A: Oke, mungkin ini bakalan panjang, tapi semoga ceritaku nggak membosankan, ya!

Jadi, gini. Awalnya, aku cuma iseng-iseng aja nulis semacam quotes dan puisi gitu di memo hape. Iya, iseng. Bisa tentang apa aja, kapan aja dan lagi di mana aja. Pokoknya, hal-hal yang saat itu menyita pikiranku dan bikin jariku gatel buat nulis; ya, aku tulis. Apalagi kalau misalnya sesuatu itu berkenaan dengan apa yang sedang aku rasakan. Kadang, aku juga suka nulis untuk memotivasi diri sendiri di saat aku butuh dorongan.

Entahlah, aku juga nggak ngerti itu terjadi sejak kapan; yang jelas, sejak SD—sekitar kelas 5 kalau nggak salah—aku udah mulai suka nulis diary gitu ceritanya hahaha. Duh, jadi malu. Tapi, mungkin dari situ aku jadi keterusan nulis dan ngerasa nyaman. Malah kayak jadi kebutuhan gitu sampai sekarang.

Menulis masih jadi salah satu cara favoritku untuk meringankan beban. Gimana ya, buat aku pribadi, menulis itu bisa bikin perasaan jadi lega, sih.
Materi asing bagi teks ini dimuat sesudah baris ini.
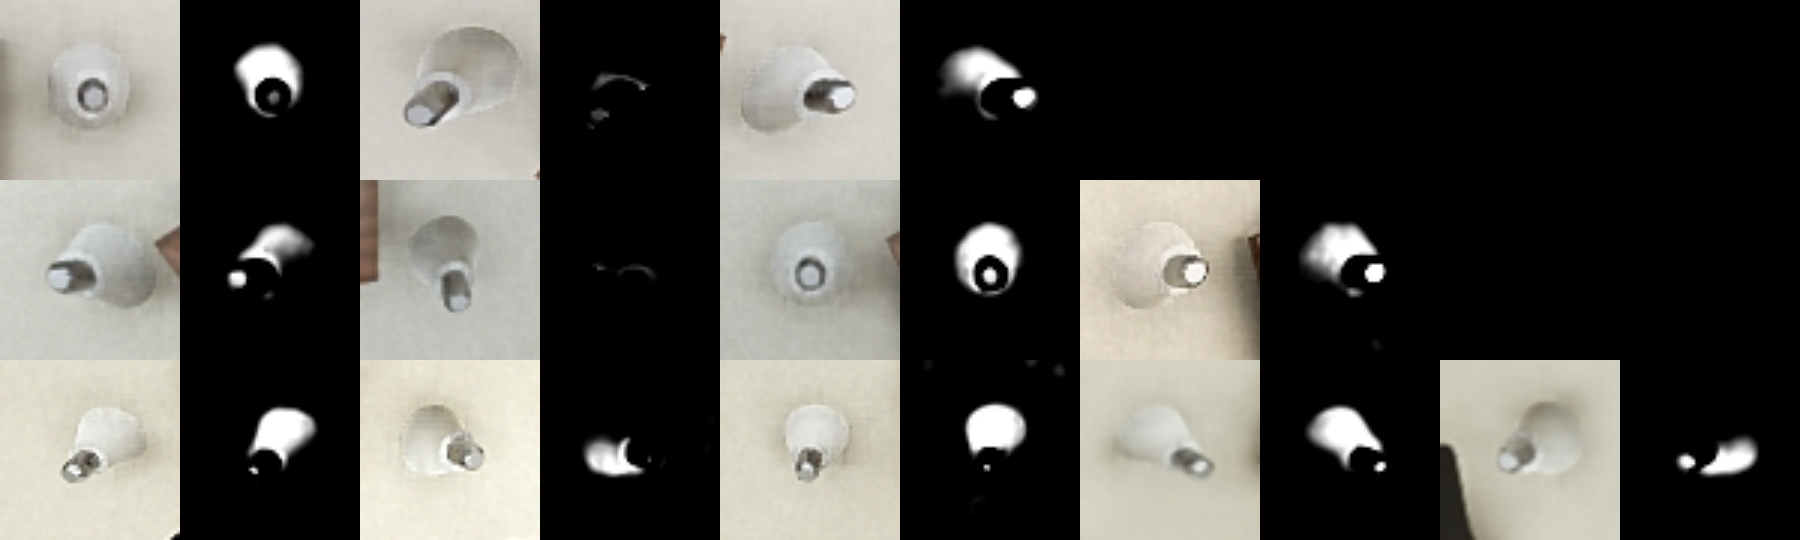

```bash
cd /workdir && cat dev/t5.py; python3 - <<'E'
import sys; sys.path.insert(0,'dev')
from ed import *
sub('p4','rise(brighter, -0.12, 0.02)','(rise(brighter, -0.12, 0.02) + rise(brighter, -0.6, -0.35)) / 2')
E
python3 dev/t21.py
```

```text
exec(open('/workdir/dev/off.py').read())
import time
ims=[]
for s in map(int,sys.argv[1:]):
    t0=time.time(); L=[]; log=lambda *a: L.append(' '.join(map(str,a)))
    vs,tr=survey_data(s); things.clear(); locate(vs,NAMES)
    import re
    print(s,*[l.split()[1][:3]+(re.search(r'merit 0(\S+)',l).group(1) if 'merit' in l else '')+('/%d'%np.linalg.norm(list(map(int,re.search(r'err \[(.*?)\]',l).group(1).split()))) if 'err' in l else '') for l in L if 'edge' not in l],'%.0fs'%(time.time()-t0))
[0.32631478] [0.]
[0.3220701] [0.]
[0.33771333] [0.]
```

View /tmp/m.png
Malah lebih lega ketimbang cerita ke orang lain, karena menurutku, nggak semua orang bisa menjadi pendengar yang baik dan nggak ada satu pun dari mereka yang bisa sepenuhnya mengerti aku selain Tuhan dan diriku sendiri.

Okay, back to the topic!

Setelah sekian lama aku cuma nyimpan tulisan-tulisanku di memo hape, entah ada angin apa, tiba-tiba aja aku pengin membaginya ke orang lain. Aku pengin ada yang menikmatinya juga selain diriku sendiri. Bukannya pengin eksis atau gimana ya, cuma ... aku kayak merasa terlalu sayang aja gitu kalau tulisanku—yang meskipun terbilang sangat biasa itu—dibiarkan terus terkungkung di dalam sana.

Sampai akhirnya, pas WhatsApp ngeluarin fitur 'story' kayak Instagram gitu, aku mulai tertarik untuk mem-posting tulisanku di sana. Awalnya iseng-iseng juga. Tapi ternyata, respons yang aku terima cukup menggembirakan. Teman-temanku banyak yang suka, bahkan ada yang me-repost-nya di medsos mereka.
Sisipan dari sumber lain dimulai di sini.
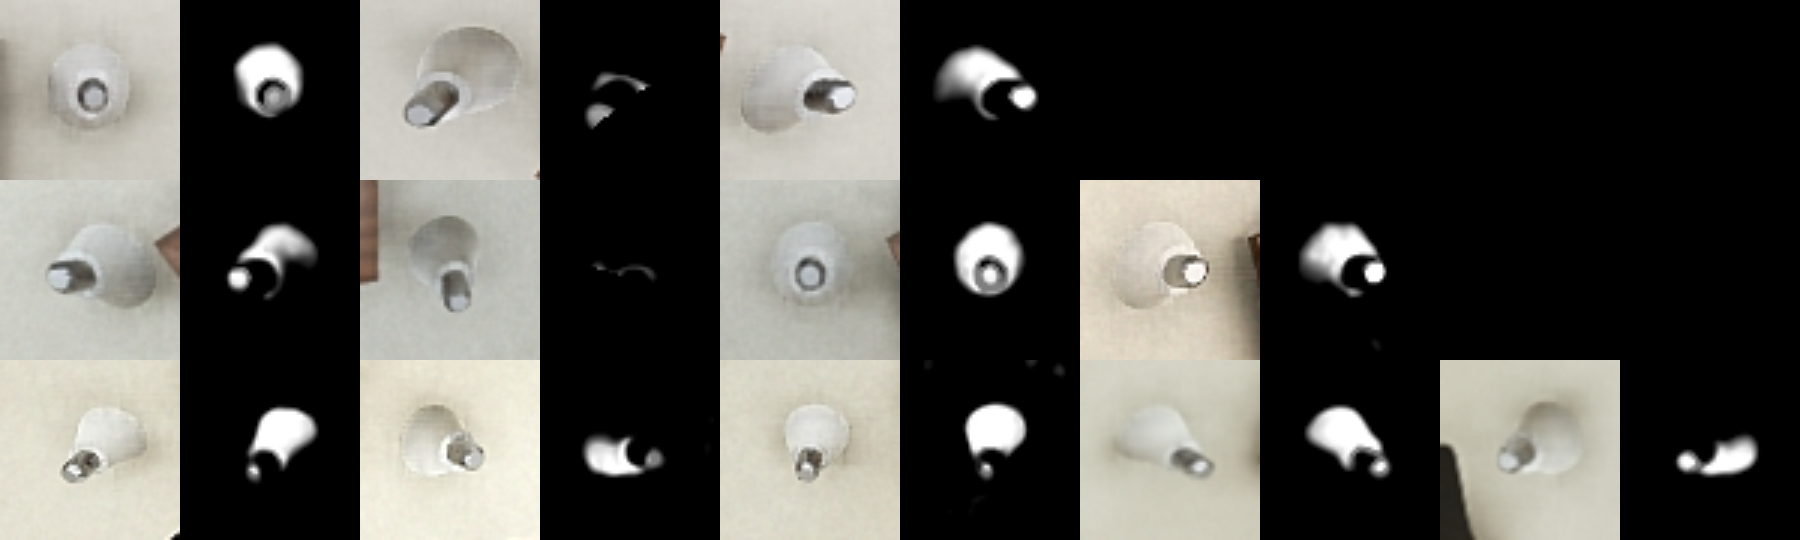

Oh, ya. Sebelum WhatsApp ngeluarin fitur 'story' pun, aku sebenarnya pernah iseng-iseng juga posting tulisan di Twitter dan Instagram pribadiku. Cuma ya, responsnya tetap nggak seramai di WhatsApp, sih. Tbh, aku bahkan pernah sampai ditagih lewat chat sama beberapa temanku kalau dalam sehari nggak update tulisan di WhatsApp's story wkwk.

Tapi, karena sistem tampilan story cuma bertahan selama 24 jam, aku jadi mikir-mikir lagi gimana caranya supaya tulisanku tetap bisa dibaca setiap saat. Trus, berkat banyaknya energi positif yang aku terima juga, akhirnya aku mulai terpikir untuk mengabadikan tulisan-tulisanku itu ke aplikasi media sosial yang nggak punya masa kadaluarsa, Wattpad salah satunya.

Tapi, bukan berarti prosesnya secepat itu. Sebelum Ruang Diksi lahir ke Wattpad, dia justru lebih dulu lahir di medsos lain.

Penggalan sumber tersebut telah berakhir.